By the play’s very nature – covering one long recording session on a hot summer’s day in Chicago – Wolfe’s adaptation remains a theatrical, stagey experience. But with such powerhouses as Viola Davis and Chadwick Boseman on board, it’s a riveting watch. Looking painfully thin from his advanced colon cancer, Boseman nevertheless gives the trumpet player Levee Green his all. Levee’s monologue on the rape of his mother by “eight or nine mans” is a genuine showstopper. “She’s standing there frying that chicken,” he recalls, with gut-wrenching pain, “when them mans come and took a hold of her just like you take hold of a mule and make it do what you want.” In the even showier role of Ma Rainey, Viola Davis is truly transformed: a formidable, petite giantess with gold teeth and a heaving cleavage. A law unto herself, she brooks no messin’ from nobody, be they male or white.
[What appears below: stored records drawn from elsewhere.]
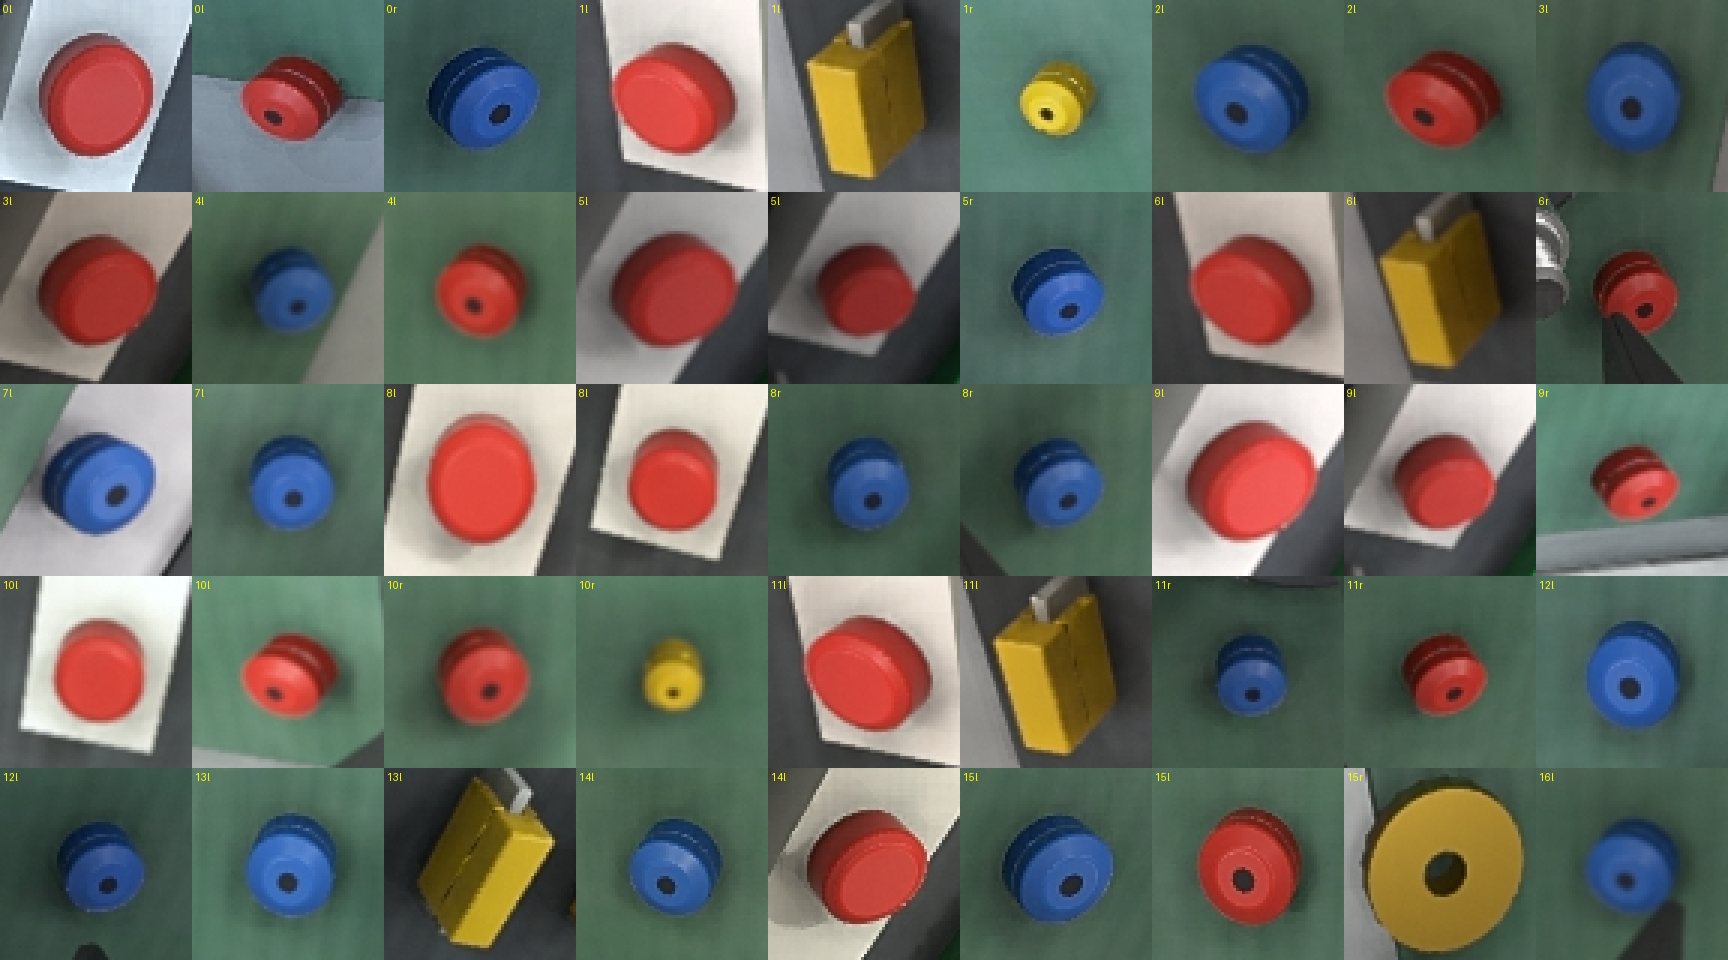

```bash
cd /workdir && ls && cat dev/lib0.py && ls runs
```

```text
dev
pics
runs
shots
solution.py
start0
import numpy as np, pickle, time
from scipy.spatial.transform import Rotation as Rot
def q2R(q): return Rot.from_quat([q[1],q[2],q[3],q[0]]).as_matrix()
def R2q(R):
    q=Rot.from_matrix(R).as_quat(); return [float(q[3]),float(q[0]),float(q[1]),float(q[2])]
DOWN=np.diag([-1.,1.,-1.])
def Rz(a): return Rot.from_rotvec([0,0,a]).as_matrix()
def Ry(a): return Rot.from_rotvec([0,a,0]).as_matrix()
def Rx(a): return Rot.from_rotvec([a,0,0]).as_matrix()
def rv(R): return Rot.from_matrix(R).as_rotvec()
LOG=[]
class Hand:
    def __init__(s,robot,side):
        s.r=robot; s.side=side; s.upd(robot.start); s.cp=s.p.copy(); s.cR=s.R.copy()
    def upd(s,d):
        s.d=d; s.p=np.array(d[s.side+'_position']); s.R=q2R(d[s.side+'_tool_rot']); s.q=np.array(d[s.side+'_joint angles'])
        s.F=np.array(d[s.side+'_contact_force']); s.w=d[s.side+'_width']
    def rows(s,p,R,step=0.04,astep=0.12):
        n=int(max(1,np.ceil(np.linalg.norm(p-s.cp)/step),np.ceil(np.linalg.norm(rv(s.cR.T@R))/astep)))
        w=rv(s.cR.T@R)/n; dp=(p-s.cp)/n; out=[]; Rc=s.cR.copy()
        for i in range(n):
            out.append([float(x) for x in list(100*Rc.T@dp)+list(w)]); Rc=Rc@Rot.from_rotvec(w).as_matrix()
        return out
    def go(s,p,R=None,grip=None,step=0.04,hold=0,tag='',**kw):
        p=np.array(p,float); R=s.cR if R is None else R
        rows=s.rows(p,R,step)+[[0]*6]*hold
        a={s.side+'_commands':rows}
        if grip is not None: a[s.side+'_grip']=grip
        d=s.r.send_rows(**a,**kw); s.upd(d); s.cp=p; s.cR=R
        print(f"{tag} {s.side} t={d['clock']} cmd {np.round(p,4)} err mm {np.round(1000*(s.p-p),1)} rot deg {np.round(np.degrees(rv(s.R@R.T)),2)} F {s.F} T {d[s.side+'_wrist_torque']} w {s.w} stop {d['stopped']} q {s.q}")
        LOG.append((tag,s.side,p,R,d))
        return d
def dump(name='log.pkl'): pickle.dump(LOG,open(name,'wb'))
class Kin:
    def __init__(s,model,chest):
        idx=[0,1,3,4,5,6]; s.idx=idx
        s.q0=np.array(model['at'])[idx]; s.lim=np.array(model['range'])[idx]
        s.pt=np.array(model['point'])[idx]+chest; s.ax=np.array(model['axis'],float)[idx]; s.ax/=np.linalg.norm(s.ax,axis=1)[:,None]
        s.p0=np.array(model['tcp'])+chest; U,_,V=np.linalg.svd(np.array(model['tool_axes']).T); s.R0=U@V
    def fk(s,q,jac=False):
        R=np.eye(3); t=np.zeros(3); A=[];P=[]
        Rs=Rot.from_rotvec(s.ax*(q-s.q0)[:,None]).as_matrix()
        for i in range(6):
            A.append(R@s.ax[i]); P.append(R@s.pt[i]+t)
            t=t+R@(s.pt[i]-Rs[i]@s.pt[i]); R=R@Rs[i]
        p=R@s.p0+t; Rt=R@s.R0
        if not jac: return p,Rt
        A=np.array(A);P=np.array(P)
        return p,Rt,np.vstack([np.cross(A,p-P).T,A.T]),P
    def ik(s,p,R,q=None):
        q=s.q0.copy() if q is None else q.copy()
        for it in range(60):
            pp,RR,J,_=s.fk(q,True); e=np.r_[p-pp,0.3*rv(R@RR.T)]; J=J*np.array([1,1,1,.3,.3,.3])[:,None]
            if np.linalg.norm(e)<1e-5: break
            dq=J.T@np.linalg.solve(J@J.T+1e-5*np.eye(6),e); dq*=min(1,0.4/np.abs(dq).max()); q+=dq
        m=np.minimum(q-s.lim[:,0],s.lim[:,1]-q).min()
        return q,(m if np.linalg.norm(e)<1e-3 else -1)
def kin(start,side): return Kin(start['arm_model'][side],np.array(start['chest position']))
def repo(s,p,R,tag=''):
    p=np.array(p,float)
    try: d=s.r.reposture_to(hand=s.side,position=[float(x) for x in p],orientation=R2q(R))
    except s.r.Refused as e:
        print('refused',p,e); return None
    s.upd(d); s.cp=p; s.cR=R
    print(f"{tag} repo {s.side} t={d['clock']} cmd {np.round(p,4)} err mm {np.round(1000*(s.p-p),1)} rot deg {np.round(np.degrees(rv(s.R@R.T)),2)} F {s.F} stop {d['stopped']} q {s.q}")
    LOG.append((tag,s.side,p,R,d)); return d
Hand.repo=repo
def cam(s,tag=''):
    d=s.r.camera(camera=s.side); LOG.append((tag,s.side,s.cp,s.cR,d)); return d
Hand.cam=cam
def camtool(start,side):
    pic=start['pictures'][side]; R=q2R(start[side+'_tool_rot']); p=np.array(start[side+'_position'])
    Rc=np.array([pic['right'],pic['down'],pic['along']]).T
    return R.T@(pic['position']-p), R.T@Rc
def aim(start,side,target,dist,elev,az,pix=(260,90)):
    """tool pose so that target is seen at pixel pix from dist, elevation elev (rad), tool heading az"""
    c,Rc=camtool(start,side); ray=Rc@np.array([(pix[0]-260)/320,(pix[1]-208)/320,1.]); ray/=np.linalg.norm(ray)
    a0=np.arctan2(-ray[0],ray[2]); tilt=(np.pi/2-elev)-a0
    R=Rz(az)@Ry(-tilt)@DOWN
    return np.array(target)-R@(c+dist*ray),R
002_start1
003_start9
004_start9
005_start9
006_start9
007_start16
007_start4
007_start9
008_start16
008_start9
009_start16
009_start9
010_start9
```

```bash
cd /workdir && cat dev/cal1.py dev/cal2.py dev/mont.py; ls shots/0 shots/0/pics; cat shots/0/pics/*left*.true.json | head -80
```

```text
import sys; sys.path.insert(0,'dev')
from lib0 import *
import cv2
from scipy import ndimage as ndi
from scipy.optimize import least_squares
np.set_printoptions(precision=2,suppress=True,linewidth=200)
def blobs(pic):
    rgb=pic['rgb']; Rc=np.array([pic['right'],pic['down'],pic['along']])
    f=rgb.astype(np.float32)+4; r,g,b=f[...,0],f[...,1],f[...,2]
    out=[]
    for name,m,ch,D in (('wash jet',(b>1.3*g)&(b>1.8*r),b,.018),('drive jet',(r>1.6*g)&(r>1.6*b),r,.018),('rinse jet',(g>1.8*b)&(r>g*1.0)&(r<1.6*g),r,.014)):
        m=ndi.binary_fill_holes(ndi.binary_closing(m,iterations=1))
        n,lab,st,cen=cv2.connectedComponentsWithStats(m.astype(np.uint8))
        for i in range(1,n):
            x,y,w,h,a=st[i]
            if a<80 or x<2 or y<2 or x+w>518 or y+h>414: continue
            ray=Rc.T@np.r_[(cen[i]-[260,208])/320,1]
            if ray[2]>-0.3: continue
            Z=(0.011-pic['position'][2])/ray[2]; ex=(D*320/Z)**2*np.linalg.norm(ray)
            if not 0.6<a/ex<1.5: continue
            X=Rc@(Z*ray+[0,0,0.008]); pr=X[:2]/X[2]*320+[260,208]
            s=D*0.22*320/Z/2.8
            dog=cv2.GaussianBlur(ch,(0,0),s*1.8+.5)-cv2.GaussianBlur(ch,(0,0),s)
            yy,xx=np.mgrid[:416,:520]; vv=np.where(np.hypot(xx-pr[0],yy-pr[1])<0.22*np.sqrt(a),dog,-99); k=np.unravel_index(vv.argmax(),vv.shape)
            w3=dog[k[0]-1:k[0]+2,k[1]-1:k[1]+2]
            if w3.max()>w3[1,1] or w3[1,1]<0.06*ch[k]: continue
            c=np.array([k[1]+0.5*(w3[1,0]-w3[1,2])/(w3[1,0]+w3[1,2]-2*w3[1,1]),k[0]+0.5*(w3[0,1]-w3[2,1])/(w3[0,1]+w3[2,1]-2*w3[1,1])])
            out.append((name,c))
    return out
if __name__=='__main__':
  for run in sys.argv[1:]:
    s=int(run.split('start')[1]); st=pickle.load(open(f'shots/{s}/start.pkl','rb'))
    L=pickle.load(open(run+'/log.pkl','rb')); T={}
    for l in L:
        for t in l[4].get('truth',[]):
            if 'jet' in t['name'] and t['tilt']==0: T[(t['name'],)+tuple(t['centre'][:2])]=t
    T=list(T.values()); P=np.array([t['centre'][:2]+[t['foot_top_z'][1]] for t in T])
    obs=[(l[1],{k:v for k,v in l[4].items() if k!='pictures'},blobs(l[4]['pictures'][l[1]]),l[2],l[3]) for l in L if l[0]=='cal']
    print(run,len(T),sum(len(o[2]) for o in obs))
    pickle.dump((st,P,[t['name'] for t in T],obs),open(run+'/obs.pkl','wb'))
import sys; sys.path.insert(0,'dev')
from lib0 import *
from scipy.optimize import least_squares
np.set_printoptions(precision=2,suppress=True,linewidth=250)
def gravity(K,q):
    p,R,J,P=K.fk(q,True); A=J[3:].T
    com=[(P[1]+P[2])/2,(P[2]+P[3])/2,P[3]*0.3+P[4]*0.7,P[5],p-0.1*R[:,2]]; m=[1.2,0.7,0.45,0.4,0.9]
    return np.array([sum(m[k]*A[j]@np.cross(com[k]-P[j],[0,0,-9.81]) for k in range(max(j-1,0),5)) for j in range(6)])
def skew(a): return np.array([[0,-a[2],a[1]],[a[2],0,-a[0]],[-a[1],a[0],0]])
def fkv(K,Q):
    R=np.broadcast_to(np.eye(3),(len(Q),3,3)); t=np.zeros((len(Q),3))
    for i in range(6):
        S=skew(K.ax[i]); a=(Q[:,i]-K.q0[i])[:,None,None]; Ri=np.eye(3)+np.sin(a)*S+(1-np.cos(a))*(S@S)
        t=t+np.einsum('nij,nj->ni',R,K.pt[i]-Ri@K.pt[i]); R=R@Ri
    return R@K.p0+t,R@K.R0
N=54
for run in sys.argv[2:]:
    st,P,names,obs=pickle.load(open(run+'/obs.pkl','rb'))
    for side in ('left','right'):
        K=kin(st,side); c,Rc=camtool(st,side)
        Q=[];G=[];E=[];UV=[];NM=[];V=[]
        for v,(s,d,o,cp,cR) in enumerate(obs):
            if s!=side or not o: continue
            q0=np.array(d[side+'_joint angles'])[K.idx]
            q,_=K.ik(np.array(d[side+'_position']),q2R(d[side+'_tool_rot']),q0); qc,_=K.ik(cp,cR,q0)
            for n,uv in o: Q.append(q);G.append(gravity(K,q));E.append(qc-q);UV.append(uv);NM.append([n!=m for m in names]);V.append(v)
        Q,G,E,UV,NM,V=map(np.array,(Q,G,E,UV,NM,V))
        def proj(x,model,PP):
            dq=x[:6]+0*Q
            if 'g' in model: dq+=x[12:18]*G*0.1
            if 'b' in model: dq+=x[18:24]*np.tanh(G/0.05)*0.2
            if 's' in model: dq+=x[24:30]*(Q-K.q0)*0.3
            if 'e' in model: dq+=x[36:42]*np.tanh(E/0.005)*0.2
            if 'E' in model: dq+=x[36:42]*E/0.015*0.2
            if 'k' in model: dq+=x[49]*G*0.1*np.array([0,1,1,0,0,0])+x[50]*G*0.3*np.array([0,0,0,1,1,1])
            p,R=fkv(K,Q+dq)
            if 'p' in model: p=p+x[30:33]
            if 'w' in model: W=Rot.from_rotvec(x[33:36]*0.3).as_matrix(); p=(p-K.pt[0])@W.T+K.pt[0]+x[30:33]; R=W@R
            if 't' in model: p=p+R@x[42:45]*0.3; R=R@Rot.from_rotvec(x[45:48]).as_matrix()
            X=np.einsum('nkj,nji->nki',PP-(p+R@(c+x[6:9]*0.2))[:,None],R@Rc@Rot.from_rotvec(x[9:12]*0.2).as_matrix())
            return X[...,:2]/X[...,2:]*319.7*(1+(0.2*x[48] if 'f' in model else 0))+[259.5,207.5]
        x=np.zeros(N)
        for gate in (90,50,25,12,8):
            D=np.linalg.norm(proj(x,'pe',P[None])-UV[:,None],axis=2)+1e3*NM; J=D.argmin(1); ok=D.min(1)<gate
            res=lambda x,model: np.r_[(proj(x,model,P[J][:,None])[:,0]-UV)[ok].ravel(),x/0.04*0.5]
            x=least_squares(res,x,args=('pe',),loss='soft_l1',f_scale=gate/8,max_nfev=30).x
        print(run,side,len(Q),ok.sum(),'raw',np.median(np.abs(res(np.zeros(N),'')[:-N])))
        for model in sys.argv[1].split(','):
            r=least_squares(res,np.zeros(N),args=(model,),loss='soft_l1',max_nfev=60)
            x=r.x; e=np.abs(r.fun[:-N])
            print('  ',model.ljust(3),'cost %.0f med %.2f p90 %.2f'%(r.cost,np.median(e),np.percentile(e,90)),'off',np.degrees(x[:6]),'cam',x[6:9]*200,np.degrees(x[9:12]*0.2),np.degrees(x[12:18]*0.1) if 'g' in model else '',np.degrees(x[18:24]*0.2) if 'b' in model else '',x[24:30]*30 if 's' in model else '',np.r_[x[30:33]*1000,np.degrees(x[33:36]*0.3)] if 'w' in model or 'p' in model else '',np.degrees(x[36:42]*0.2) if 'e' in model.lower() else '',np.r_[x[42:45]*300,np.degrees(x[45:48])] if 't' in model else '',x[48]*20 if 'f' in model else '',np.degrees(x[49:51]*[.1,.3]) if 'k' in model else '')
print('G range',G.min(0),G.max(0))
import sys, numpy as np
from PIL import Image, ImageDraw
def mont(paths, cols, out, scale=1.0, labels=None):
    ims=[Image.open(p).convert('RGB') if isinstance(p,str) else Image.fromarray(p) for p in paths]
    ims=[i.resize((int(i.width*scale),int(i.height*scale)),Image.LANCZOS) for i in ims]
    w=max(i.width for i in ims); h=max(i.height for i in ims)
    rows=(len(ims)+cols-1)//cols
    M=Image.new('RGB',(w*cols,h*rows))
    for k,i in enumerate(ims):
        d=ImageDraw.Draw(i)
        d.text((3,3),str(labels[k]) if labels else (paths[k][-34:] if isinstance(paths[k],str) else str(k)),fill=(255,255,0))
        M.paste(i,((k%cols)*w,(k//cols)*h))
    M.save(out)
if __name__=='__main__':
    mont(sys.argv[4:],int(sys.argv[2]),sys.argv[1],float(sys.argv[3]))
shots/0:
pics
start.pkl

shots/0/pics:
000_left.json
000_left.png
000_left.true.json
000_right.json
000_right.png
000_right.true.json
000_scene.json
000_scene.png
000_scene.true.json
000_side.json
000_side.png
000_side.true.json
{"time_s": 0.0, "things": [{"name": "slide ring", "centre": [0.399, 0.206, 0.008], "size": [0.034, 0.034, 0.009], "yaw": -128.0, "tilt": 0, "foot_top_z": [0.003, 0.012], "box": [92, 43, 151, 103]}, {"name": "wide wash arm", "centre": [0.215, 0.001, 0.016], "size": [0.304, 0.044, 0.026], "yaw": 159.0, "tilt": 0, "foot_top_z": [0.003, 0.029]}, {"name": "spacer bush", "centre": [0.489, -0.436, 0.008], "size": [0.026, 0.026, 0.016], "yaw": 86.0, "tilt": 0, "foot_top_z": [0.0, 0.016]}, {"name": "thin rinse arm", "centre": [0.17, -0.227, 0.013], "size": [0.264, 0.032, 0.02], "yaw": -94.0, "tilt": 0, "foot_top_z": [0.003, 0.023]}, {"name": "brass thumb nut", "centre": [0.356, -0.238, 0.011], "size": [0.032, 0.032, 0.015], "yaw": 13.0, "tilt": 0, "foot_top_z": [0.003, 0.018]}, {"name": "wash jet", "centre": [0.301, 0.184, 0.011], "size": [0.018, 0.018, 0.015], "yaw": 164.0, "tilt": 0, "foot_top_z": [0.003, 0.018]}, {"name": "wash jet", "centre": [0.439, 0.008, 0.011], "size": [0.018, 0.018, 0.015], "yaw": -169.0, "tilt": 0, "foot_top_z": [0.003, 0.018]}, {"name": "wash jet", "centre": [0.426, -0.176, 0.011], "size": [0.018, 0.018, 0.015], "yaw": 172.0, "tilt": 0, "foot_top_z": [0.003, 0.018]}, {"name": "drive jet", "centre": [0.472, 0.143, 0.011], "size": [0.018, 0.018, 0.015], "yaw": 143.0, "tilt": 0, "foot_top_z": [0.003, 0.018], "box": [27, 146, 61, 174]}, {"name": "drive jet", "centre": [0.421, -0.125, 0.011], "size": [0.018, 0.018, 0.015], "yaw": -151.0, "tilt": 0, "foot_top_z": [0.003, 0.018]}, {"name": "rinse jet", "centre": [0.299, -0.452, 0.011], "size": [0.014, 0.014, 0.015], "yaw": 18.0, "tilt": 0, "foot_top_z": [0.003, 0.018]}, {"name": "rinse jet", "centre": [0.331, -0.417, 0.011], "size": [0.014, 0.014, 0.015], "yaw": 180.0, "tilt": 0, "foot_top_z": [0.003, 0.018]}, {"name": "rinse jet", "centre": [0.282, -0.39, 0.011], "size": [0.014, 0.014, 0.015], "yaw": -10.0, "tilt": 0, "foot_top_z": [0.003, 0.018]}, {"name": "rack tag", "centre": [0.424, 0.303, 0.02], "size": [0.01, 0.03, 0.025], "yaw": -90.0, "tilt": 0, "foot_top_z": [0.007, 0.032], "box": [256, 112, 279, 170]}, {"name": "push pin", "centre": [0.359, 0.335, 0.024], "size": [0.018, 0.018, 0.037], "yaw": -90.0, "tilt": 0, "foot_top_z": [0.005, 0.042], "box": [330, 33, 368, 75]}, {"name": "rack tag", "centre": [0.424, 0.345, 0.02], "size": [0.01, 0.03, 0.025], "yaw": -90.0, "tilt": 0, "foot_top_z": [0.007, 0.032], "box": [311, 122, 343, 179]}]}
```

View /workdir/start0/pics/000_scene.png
She will have her way. The hum of Oscar recognition is already taking wing, Davis locking horns with Andra Day as another legend of the blues in Lee Daniels’ The United States vs. Billie Holiday. Described by jazz historians as “a kindly and much loved employer,” Ma Rainey is painted in starker colours by August Wilson, who offers us a redoubtable diva who won’t sing a note until she’s been supplied with three bottles of Coca Cola. You wouldn’t want to mess with this version of Ma Rainey, heaving bosom, bottom and all. It’s a barnstorming turn from Ms Davis, who is all but unrecognisable. The music, too, is a tantalising pleasure.

JAMES CAMERON-WILSON

Cast
: Viola Davis, Chadwick Boseman, Glynn Turman, Colman Domingo, Michael Potts, Jonny Coyne, Taylour Paige, Jeremy Shamos, Dusan Brown, Joshua Harto, Quinn VanAntwerp.

Dir George C. Wolfe, Pro Denzel Washington, Todd Black and Dany Wolf, Screenplay Ruben Santiago-Hudson, Ph Tobias Schliessler, Pro Des Mark Ricker, Ed Andrew Mondshein, Music Branford Marsalis, Costumes Ann Roth, Sound Paul Urmson.

Escape Artists/Mundy Lane Entertainment-Netflix.
94 mins. USA. 2020. Rel: 18 December 2020. Available on Netfix. Cert. 15.